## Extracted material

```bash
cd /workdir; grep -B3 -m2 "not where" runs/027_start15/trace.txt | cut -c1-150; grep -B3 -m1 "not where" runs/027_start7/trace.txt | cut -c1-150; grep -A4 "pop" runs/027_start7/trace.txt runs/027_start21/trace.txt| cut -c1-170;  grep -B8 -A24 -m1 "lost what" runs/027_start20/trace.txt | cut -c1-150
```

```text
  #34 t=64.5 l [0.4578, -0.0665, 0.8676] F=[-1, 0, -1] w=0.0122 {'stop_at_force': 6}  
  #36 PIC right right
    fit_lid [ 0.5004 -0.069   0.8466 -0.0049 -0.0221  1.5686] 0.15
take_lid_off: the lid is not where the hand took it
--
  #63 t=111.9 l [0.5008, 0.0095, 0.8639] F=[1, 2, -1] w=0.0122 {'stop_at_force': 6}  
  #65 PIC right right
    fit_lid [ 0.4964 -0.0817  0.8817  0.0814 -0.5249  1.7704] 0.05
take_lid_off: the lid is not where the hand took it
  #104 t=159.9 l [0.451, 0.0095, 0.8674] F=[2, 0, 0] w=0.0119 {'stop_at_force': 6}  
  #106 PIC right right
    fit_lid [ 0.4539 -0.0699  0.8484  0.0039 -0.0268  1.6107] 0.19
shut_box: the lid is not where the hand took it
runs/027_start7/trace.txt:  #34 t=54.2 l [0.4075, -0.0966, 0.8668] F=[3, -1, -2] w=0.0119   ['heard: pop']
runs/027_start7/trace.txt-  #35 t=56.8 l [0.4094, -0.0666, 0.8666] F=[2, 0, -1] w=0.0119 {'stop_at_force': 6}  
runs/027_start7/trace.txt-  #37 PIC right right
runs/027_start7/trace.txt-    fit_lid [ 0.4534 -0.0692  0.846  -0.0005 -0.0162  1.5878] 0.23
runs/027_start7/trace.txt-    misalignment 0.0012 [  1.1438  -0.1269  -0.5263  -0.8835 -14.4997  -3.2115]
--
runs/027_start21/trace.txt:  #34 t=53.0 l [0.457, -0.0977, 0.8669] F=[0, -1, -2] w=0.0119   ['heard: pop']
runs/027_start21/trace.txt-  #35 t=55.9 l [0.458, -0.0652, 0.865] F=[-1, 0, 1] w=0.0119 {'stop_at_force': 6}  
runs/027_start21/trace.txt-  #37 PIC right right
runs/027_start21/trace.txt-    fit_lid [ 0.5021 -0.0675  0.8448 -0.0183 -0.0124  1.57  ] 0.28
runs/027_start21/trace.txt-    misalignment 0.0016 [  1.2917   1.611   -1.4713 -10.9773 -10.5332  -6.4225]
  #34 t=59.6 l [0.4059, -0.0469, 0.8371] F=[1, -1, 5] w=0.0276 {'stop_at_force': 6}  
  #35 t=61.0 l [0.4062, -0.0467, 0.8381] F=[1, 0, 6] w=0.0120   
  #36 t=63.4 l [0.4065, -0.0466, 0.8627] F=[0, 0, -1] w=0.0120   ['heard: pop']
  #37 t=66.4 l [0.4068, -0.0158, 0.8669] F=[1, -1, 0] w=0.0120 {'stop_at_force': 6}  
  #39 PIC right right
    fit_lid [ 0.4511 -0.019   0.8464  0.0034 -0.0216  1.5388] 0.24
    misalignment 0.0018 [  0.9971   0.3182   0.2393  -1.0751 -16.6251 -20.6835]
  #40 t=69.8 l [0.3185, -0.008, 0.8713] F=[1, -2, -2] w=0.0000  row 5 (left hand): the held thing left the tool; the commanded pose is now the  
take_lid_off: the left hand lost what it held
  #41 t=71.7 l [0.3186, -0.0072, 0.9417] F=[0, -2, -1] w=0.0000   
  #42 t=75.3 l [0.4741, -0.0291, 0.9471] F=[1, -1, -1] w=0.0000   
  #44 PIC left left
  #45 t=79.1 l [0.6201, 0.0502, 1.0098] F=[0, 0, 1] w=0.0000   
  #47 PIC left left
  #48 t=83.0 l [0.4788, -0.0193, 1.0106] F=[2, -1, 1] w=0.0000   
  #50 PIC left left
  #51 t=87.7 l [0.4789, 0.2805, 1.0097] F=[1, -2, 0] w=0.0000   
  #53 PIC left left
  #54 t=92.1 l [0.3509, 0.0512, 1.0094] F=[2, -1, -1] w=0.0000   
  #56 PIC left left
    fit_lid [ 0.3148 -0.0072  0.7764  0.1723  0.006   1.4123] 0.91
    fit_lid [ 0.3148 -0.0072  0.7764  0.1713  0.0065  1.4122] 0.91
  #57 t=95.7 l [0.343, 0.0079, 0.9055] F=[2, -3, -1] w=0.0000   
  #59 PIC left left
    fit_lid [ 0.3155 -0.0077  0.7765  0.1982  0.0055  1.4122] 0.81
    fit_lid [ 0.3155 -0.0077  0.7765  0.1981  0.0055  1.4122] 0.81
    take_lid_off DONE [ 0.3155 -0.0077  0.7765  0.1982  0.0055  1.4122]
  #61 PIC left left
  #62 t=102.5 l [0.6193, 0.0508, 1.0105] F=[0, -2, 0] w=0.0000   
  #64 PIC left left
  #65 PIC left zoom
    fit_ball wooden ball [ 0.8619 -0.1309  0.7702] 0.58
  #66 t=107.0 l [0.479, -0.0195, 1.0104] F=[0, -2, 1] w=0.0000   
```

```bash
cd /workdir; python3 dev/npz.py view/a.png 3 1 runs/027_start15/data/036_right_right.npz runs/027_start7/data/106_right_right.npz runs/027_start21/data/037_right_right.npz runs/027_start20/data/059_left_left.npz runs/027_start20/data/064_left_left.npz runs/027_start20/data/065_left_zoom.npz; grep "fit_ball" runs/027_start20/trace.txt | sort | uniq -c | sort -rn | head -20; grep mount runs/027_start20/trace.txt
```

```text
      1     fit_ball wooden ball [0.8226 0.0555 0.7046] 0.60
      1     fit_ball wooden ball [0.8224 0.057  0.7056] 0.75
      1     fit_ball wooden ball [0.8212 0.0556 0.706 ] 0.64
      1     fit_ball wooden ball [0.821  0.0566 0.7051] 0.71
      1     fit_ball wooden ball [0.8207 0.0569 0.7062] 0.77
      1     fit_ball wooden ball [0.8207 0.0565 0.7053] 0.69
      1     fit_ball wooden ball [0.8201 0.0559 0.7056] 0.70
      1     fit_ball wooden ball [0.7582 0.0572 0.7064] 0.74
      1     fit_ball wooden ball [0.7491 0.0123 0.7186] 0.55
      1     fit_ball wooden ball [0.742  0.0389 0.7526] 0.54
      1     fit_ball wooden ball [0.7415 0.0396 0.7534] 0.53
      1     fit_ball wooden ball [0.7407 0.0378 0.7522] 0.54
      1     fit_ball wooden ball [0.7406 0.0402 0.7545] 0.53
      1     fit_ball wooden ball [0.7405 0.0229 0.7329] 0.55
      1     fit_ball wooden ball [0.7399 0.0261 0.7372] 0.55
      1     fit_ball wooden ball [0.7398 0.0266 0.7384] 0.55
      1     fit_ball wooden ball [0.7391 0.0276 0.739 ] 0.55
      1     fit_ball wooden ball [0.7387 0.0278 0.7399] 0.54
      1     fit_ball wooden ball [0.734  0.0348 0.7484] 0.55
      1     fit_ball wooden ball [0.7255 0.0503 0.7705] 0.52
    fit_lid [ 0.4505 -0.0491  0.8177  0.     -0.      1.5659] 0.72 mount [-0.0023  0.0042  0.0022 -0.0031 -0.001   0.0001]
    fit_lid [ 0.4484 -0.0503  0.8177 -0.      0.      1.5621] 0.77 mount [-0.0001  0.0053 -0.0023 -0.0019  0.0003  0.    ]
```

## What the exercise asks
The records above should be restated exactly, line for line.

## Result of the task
```bash
cd /workdir; grep -B3 -m2 "not where" runs/027_start15/trace.txt | cut -c1-150; grep -B3 -m1 "not where" runs/027_start7/trace.txt | cut -c1-150; grep -A4 "pop" runs/027_start7/trace.txt runs/027_start21/trace.txt| cut -c1-170;  grep -B8 -A24 -m1 "lost what" runs/027_start20/trace.txt | cut -c1-150
```

```text
  #34 t=64.5 l [0.4578, -0.0665, 0.8676] F=[-1, 0, -1] w=0.0122 {'stop_at_force': 6}  
  #36 PIC right right
    fit_lid [ 0.5004 -0.069   0.8466 -0.0049 -0.0221  1.5686] 0.15
take_lid_off: the lid is not where the hand took it
--
  #63 t=111.9 l [0.5008, 0.0095, 0.8639] F=[1, 2, -1] w=0.0122 {'stop_at_force': 6}  
  #65 PIC right right
    fit_lid [ 0.4964 -0.0817  0.8817  0.0814 -0.5249  1.7704] 0.05
take_lid_off: the lid is not where the hand took it
  #104 t=159.9 l [0.451, 0.0095, 0.8674] F=[2, 0, 0] w=0.0119 {'stop_at_force': 6}  
  #106 PIC right right
    fit_lid [ 0.4539 -0.0699  0.8484  0.0039 -0.0268  1.6107] 0.19
shut_box: the lid is not where the hand took it
runs/027_start7/trace.txt:  #34 t=54.2 l [0.4075, -0.0966, 0.8668] F=[3, -1, -2] w=0.0119   ['heard: pop']
runs/027_start7/trace.txt-  #35 t=56.8 l [0.4094, -0.0666, 0.8666] F=[2, 0, -1] w=0.0119 {'stop_at_force': 6}  
runs/027_start7/trace.txt-  #37 PIC right right
runs/027_start7/trace.txt-    fit_lid [ 0.4534 -0.0692  0.846  -0.0005 -0.0162  1.5878] 0.23
runs/027_start7/trace.txt-    misalignment 0.0012 [  1.1438  -0.1269  -0.5263  -0.8835 -14.4997  -3.2115]
--
runs/027_start21/trace.txt:  #34 t=53.0 l [0.457, -0.0977, 0.8669] F=[0, -1, -2] w=0.0119   ['heard: pop']
runs/027_start21/trace.txt-  #35 t=55.9 l [0.458, -0.0652, 0.865] F=[-1, 0, 1] w=0.0119 {'stop_at_force': 6}  
runs/027_start21/trace.txt-  #37 PIC right right
runs/027_start21/trace.txt-    fit_lid [ 0.5021 -0.0675  0.8448 -0.0183 -0.0124  1.57  ] 0.28
runs/027_start21/trace.txt-    misalignment 0.0016 [  1.2917   1.611   -1.4713 -10.9773 -10.5332  -6.4225]
  #34 t=59.6 l [0.4059, -0.0469, 0.8371] F=[1, -1, 5] w=0.0276 {'stop_at_force': 6}  
  #35 t=61.0 l [0.4062, -0.0467, 0.8381] F=[1, 0, 6] w=0.0120   
  #36 t=63.4 l [0.4065, -0.0466, 0.8627] F=[0, 0, -1] w=0.0120   ['heard: pop']
  #37 t=66.4 l [0.4068, -0.0158, 0.8669] F=[1, -1, 0] w=0.0120 {'stop_at_force': 6}  
  #39 PIC right right
    fit_lid [ 0.4511 -0.019   0.8464  0.0034 -0.0216  1.5388] 0.24
    misalignment 0.0018 [  0.9971   0.3182   0.2393  -1.0751 -16.6251 -20.6835]
  #40 t=69.8 l [0.3185, -0.008, 0.8713] F=[1, -2, -2] w=0.0000  row 5 (left hand): the held thing left the tool; the commanded pose is now the  
take_lid_off: the left hand lost what it held
  #41 t=71.7 l [0.3186, -0.0072, 0.9417] F=[0, -2, -1] w=0.0000   
  #42 t=75.3 l [0.4741, -0.0291, 0.9471] F=[1, -1, -1] w=0.0000   
  #44 PIC left left
  #45 t=79.1 l [0.6201, 0.0502, 1.0098] F=[0, 0, 1] w=0.0000   
  #47 PIC left left
  #48 t=83.0 l [0.4788, -0.0193, 1.0106] F=[2, -1, 1] w=0.0000   
  #50 PIC left left
  #51 t=87.7 l [0.4789, 0.2805, 1.0097] F=[1, -2, 0] w=0.0000   
  #53 PIC left left
  #54 t=92.1 l [0.3509, 0.0512, 1.0094] F=[2, -1, -1] w=0.0000   
  #56 PIC left left
    fit_lid [ 0.3148 -0.0072  0.7764  0.1723  0.006   1.4123] 0.91
    fit_lid [ 0.3148 -0.0072  0.7764  0.1713  0.0065  1.4122] 0.91
  #57 t=95.7 l [0.343, 0.0079, 0.9055] F=[2, -3, -1] w=0.0000   
  #59 PIC left left
    fit_lid [ 0.3155 -0.0077  0.7765  0.1982  0.0055  1.4122] 0.81
    fit_lid [ 0.3155 -0.0077  0.7765  0.1981  0.0055  1.4122] 0.81
    take_lid_off DONE [ 0.3155 -0.0077  0.7765  0.1982  0.0055  1.4122]
  #61 PIC left left
  #62 t=102.5 l [0.6193, 0.0508, 1.0105] F=[0, -2, 0] w=0.0000   
  #64 PIC left left
  #65 PIC left zoom
    fit_ball wooden ball [ 0.8619 -0.1309  0.7702] 0.58
  #66 t=107.0 l [0.479, -0.0195, 1.0104] F=[0, -2, 1] w=0.0000   
```

```bash
cd /workdir; python3 dev/npz.py view/a.png 3 1 runs/027_start15/data/036_right_right.npz runs/027_start7/data/106_right_right.npz runs/027_start21/data/037_right_right.npz runs/027_start20/data/059_left_left.npz runs/027_start20/data/064_left_left.npz runs/027_start20/data/065_left_zoom.npz; grep "fit_ball" runs/027_start20/trace.txt | sort | uniq -c | sort -rn | head -20; grep mount runs/027_start20/trace.txt
```

```text
      1     fit_ball wooden ball [0.8226 0.0555 0.7046] 0.60
      1     fit_ball wooden ball [0.8224 0.057  0.7056] 0.75
      1     fit_ball wooden ball [0.8212 0.0556 0.706 ] 0.64
      1     fit_ball wooden ball [0.821  0.0566 0.7051] 0.71
      1     fit_ball wooden ball [0.8207 0.0569 0.7062] 0.77
      1     fit_ball wooden ball [0.8207 0.0565 0.7053] 0.69
      1     fit_ball wooden ball [0.8201 0.0559 0.7056] 0.70
      1     fit_ball wooden ball [0.7582 0.0572 0.7064] 0.74
      1     fit_ball wooden ball [0.7491 0.0123 0.7186] 0.55
      1     fit_ball wooden ball [0.742  0.0389 0.7526] 0.54
      1     fit_ball wooden ball [0.7415 0.0396 0.7534] 0.53
      1     fit_ball wooden ball [0.7407 0.0378 0.7522] 0.54
      1     fit_ball wooden ball [0.7406 0.0402 0.7545] 0.53
      1     fit_ball wooden ball [0.7405 0.0229 0.7329] 0.55
      1     fit_ball wooden ball [0.7399 0.0261 0.7372] 0.55
      1     fit_ball wooden ball [0.7398 0.0266 0.7384] 0.55
      1     fit_ball wooden ball [0.7391 0.0276 0.739 ] 0.55
      1     fit_ball wooden ball [0.7387 0.0278 0.7399] 0.54
      1     fit_ball wooden ball [0.734  0.0348 0.7484] 0.55
      1     fit_ball wooden ball [0.7255 0.0503 0.7705] 0.52
    fit_lid [ 0.4505 -0.0491  0.8177  0.     -0.      1.5659] 0.72 mount [-0.0023  0.0042  0.0022 -0.0031 -0.001   0.0001]
    fit_lid [ 0.4484 -0.0503  0.8177 -0.      0.      1.5621] 0.77 mount [-0.0001  0.0053 -0.0023 -0.0019  0.0003  0.    ]
```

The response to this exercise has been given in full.